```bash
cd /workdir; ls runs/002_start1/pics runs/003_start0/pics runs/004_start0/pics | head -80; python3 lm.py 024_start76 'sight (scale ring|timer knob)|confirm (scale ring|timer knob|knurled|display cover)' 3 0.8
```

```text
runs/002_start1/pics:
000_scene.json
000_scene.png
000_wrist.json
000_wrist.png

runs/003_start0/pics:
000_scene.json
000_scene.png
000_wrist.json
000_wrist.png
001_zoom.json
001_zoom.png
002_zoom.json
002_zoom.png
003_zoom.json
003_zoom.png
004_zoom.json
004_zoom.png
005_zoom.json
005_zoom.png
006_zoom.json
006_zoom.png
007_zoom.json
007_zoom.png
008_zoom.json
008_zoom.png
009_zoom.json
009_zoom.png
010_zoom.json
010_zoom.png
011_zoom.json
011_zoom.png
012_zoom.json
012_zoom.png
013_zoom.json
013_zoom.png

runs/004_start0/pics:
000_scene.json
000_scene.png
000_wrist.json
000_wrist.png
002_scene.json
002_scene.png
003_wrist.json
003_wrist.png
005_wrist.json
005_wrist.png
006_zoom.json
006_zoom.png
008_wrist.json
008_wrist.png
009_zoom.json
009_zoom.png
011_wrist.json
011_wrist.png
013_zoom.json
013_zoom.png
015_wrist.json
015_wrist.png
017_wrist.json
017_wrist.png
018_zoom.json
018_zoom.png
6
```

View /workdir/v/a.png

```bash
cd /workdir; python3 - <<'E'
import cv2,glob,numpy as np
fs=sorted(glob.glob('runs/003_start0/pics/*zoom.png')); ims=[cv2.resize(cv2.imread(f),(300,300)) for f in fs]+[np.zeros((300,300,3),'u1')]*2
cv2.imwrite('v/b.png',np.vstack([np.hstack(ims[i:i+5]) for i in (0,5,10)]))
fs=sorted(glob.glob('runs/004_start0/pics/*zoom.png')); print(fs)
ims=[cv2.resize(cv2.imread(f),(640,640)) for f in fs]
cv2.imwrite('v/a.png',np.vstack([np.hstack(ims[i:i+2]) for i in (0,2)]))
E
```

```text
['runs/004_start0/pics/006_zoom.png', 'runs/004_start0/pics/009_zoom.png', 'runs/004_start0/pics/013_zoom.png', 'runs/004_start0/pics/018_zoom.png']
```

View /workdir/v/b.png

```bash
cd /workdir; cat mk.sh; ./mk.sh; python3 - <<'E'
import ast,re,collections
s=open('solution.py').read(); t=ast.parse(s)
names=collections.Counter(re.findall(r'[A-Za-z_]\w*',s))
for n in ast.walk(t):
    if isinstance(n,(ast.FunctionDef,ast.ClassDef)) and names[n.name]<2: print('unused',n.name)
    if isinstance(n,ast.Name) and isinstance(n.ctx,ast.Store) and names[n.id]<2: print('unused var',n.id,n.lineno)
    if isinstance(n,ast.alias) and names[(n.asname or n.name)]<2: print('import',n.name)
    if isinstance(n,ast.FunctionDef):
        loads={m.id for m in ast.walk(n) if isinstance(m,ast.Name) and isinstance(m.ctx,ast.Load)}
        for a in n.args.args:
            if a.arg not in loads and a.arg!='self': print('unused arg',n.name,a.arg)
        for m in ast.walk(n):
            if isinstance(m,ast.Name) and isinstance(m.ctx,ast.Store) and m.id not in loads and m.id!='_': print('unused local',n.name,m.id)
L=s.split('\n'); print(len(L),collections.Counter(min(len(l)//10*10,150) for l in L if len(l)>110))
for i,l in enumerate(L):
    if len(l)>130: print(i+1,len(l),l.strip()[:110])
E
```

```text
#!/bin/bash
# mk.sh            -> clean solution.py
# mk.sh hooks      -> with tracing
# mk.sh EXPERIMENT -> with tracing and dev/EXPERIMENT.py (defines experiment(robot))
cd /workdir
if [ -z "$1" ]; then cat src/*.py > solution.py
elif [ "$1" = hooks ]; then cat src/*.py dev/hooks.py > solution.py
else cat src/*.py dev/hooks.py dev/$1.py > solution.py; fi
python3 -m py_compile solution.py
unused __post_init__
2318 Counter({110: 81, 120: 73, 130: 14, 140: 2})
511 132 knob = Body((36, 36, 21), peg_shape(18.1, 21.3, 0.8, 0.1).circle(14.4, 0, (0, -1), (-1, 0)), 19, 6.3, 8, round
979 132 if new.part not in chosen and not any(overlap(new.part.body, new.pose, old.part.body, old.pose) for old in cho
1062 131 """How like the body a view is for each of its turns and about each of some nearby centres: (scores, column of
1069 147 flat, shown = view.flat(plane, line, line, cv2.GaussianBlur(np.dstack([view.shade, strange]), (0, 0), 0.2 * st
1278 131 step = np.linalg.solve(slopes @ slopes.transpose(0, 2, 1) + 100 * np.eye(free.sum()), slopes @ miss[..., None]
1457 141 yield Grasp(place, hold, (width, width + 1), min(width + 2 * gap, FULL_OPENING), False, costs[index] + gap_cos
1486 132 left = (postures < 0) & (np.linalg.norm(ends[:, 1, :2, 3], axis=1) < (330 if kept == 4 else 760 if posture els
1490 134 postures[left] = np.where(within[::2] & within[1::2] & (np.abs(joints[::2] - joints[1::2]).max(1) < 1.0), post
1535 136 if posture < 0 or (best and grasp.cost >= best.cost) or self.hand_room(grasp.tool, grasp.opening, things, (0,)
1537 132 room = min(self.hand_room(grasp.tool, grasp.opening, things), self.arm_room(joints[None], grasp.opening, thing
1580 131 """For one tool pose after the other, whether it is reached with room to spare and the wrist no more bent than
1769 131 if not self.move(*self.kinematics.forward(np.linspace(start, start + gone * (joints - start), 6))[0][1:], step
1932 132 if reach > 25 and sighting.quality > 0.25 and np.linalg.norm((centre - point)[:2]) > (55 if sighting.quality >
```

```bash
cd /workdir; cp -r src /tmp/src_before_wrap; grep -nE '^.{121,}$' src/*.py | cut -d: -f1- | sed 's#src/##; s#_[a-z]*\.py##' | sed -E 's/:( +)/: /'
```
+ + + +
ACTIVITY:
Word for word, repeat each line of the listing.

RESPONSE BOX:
```bash
cd /workdir; ls runs/002_start1/pics runs/003_start0/pics runs/004_start0/pics | head -80; python3 lm.py 024_start76 'sight (scale ring|timer knob)|confirm (scale ring|timer knob|knurled|display cover)' 3 0.8
```

```text
runs/002_start1/pics:
000_scene.json
000_scene.png
000_wrist.json
000_wrist.png

runs/003_start0/pics:
000_scene.json
000_scene.png
000_wrist.json
000_wrist.png
001_zoom.json
001_zoom.png
002_zoom.json
002_zoom.png
003_zoom.json
003_zoom.png
004_zoom.json
004_zoom.png
005_zoom.json
005_zoom.png
006_zoom.json
006_zoom.png
007_zoom.json
007_zoom.png
008_zoom.json
008_zoom.png
009_zoom.json
009_zoom.png
010_zoom.json
010_zoom.png
011_zoom.json
011_zoom.png
012_zoom.json
012_zoom.png
013_zoom.json
013_zoom.png

runs/004_start0/pics:
000_scene.json
000_scene.png
000_wrist.json
000_wrist.png
002_scene.json
002_scene.png
003_wrist.json
003_wrist.png
005_wrist.json
005_wrist.png
006_zoom.json
006_zoom.png
008_wrist.json
008_wrist.png
009_zoom.json
009_zoom.png
011_wrist.json
011_wrist.png
013_zoom.json
013_zoom.png
015_wrist.json
015_wrist.png
017_wrist.json
017_wrist.png
018_zoom.json
018_zoom.png
6
```

View /workdir/v/a.png

```bash
cd /workdir; python3 - <<'E'
import cv2,glob,numpy as np
fs=sorted(glob.glob('runs/003_start0/pics/*zoom.png')); ims=[cv2.resize(cv2.imread(f),(300,300)) for f in fs]+[np.zeros((300,300,3),'u1')]*2
cv2.imwrite('v/b.png',np.vstack([np.hstack(ims[i:i+5]) for i in (0,5,10)]))
fs=sorted(glob.glob('runs/004_start0/pics/*zoom.png')); print(fs)
ims=[cv2.resize(cv2.imread(f),(640,640)) for f in fs]
cv2.imwrite('v/a.png',np.vstack([np.hstack(ims[i:i+2]) for i in (0,2)]))
E
```

```text
['runs/004_start0/pics/006_zoom.png', 'runs/004_start0/pics/009_zoom.png', 'runs/004_start0/pics/013_zoom.png', 'runs/004_start0/pics/018_zoom.png']
```

View /workdir/v/b.png

```bash
cd /workdir; cat mk.sh; ./mk.sh; python3 - <<'E'
import ast,re,collections
s=open('solution.py').read(); t=ast.parse(s)
names=collections.Counter(re.findall(r'[A-Za-z_]\w*',s))
for n in ast.walk(t):
    if isinstance(n,(ast.FunctionDef,ast.ClassDef)) and names[n.name]<2: print('unused',n.name)
    if isinstance(n,ast.Name) and isinstance(n.ctx,ast.Store) and names[n.id]<2: print('unused var',n.id,n.lineno)
    if isinstance(n,ast.alias) and names[(n.asname or n.name)]<2: print('import',n.name)
    if isinstance(n,ast.FunctionDef):
        loads={m.id for m in ast.walk(n) if isinstance(m,ast.Name) and isinstance(m.ctx,ast.Load)}
        for a in n.args.args:
            if a.arg not in loads and a.arg!='self': print('unused arg',n.name,a.arg)
        for m in ast.walk(n):
            if isinstance(m,ast.Name) and isinstance(m.ctx,ast.Store) and m.id not in loads and m.id!='_': print('unused local',n.name,m.id)
L=s.split('\n'); print(len(L),collections.Counter(min(len(l)//10*10,150) for l in L if len(l)>110))
for i,l in enumerate(L):
    if len(l)>130: print(i+1,len(l),l.strip()[:110])
E
```

```text
#!/bin/bash
# mk.sh            -> clean solution.py
# mk.sh hooks      -> with tracing
# mk.sh EXPERIMENT -> with tracing and dev/EXPERIMENT.py (defines experiment(robot))
cd /workdir
if [ -z "$1" ]; then cat src/*.py > solution.py
elif [ "$1" = hooks ]; then cat src/*.py dev/hooks.py > solution.py
else cat src/*.py dev/hooks.py dev/$1.py > solution.py; fi
python3 -m py_compile solution.py
unused __post_init__
2318 Counter({110: 81, 120: 73, 130: 14, 140: 2})
511 132 knob = Body((36, 36, 21), peg_shape(18.1, 21.3, 0.8, 0.1).circle(14.4, 0, (0, -1), (-1, 0)), 19, 6.3, 8, round
979 132 if new.part not in chosen and not any(overlap(new.part.body, new.pose, old.part.body, old.pose) for old in cho
1062 131 """How like the body a view is for each of its turns and about each of some nearby centres: (scores, column of
1069 147 flat, shown = view.flat(plane, line, line, cv2.GaussianBlur(np.dstack([view.shade, strange]), (0, 0), 0.2 * st
1278 131 step = np.linalg.solve(slopes @ slopes.transpose(0, 2, 1) + 100 * np.eye(free.sum()), slopes @ miss[..., None]
1457 141 yield Grasp(place, hold, (width, width + 1), min(width + 2 * gap, FULL_OPENING), False, costs[index] + gap_cos
1486 132 left = (postures < 0) & (np.linalg.norm(ends[:, 1, :2, 3], axis=1) < (330 if kept == 4 else 760 if posture els
1490 134 postures[left] = np.where(within[::2] & within[1::2] & (np.abs(joints[::2] - joints[1::2]).max(1) < 1.0), post
1535 136 if posture < 0 or (best and grasp.cost >= best.cost) or self.hand_room(grasp.tool, grasp.opening, things, (0,)
1537 132 room = min(self.hand_room(grasp.tool, grasp.opening, things), self.arm_room(joints[None], grasp.opening, thing
1580 131 """For one tool pose after the other, whether it is reached with room to spare and the wrist no more bent than
1769 131 if not self.move(*self.kinematics.forward(np.linspace(start, start + gone * (joints - start), 6))[0][1:], step
1932 132 if reach > 25 and sighting.quality > 0.25 and np.linalg.norm((centre - point)[:2]) > (55 if sighting.quality >
```

```bash
cd /workdir; cp -r src /tmp/src_before_wrap; grep -nE '^.{121,}$' src/*.py | cut -d: -f1- | sed 's#src/##; s#_[a-z]*\.py##' | sed -E 's/:( +)/: /'
```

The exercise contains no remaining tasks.